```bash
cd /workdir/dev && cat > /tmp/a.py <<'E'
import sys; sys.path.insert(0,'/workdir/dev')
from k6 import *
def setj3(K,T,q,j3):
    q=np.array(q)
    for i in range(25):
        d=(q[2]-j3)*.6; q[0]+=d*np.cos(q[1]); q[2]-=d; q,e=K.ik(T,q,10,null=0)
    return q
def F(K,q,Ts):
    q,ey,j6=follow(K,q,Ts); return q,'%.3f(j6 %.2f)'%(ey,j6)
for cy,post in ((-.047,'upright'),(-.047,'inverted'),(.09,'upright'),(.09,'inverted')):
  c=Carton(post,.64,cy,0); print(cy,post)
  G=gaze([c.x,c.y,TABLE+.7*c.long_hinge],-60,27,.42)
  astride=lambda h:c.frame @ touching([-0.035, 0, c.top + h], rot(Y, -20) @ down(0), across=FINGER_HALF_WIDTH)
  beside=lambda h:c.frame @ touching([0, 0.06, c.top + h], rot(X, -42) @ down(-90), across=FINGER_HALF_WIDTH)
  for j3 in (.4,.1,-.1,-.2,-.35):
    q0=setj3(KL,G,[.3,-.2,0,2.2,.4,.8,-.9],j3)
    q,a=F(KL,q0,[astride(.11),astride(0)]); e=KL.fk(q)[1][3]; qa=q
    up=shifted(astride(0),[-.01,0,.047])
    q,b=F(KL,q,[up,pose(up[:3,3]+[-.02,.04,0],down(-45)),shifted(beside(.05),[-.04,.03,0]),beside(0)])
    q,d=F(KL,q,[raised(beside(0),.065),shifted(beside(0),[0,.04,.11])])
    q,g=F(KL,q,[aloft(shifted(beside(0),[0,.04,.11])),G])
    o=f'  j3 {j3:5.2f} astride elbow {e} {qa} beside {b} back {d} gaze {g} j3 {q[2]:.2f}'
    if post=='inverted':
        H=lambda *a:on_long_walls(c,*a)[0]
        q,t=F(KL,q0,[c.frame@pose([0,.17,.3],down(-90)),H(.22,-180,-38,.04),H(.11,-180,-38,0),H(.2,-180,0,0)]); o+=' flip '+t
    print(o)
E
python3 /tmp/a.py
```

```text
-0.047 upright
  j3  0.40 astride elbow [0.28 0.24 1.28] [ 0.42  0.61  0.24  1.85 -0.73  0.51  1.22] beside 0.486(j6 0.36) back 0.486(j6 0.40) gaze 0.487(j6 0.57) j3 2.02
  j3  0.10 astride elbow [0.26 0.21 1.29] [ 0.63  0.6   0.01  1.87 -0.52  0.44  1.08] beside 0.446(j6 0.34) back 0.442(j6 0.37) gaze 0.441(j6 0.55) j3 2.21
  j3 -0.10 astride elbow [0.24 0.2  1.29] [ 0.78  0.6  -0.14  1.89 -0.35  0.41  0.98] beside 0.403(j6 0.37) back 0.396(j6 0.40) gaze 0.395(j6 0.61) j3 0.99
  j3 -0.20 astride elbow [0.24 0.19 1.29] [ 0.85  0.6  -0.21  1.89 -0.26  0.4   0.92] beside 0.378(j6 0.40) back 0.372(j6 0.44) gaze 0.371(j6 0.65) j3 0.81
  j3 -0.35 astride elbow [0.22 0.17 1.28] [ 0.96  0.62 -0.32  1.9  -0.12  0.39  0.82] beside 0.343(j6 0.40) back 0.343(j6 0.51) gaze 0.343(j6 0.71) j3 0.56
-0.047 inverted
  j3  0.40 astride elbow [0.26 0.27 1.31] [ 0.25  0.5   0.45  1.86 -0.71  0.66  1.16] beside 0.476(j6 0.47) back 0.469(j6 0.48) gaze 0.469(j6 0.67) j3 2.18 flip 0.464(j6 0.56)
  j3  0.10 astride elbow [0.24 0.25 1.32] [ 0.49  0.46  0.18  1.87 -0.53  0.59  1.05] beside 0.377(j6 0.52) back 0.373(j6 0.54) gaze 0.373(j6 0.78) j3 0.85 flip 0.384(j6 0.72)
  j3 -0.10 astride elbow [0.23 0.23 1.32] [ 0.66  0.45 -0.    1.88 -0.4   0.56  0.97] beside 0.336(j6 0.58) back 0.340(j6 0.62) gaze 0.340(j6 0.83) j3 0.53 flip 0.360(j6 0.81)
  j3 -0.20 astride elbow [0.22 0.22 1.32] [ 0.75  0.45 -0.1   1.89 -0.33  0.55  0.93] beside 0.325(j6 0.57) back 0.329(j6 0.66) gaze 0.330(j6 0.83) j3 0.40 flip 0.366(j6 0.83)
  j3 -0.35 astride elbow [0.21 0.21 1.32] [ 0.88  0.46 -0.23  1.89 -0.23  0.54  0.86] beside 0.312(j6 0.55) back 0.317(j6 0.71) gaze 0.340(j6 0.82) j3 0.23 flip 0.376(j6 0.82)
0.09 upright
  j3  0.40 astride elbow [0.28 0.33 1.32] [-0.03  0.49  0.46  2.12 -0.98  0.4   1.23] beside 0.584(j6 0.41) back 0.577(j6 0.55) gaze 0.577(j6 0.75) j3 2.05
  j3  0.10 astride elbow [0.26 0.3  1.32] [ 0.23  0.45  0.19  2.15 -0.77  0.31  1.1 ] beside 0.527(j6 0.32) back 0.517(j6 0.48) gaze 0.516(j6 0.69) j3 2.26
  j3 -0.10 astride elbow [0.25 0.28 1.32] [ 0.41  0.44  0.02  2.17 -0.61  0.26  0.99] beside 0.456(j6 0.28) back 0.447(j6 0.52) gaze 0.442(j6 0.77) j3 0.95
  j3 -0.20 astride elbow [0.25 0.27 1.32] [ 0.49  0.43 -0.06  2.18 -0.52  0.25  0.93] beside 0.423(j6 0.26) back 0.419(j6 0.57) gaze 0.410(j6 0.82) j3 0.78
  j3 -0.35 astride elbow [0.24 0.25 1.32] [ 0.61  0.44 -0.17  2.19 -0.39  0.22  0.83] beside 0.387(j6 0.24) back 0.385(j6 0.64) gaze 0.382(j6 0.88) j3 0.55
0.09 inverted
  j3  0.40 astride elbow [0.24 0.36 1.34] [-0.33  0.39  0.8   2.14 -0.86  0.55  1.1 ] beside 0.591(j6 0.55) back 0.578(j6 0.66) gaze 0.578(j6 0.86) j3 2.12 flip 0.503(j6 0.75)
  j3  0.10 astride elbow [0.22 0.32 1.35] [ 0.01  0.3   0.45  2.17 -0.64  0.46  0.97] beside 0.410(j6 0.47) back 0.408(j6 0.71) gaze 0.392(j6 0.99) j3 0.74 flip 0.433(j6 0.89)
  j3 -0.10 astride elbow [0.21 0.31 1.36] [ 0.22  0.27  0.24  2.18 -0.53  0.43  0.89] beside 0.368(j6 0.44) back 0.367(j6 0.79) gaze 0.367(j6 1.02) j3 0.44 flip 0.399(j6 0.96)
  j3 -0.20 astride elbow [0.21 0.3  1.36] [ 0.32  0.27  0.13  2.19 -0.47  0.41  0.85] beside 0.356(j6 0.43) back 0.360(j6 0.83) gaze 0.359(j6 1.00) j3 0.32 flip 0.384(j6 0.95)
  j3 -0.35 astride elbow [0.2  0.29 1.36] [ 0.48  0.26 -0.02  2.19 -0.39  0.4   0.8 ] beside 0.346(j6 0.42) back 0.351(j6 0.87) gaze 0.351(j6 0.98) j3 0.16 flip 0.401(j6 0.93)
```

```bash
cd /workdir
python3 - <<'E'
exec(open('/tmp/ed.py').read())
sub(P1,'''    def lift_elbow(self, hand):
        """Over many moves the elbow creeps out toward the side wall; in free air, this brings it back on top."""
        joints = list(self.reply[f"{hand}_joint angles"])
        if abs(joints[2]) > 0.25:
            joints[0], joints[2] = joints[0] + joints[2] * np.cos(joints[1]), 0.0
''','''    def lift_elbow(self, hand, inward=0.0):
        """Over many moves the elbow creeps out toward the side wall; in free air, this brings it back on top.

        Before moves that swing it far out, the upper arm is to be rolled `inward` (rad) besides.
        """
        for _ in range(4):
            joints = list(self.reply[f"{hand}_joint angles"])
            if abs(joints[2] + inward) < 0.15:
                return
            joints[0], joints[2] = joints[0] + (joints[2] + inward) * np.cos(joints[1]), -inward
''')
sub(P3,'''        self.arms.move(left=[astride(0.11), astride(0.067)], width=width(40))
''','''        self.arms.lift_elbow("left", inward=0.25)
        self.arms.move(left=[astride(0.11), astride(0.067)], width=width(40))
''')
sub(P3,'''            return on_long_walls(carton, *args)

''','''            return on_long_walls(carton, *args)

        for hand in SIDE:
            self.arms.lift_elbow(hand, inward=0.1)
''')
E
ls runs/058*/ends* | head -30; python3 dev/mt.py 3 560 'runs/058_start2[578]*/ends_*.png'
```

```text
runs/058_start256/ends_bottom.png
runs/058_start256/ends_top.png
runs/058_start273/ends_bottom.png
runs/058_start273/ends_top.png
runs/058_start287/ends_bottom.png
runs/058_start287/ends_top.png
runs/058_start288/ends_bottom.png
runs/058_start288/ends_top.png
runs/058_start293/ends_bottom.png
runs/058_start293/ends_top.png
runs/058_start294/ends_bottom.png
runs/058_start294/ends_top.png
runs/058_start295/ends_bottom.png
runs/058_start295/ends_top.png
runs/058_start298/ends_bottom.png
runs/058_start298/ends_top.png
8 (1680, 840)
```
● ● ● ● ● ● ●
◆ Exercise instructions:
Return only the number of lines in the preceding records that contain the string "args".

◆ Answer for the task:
2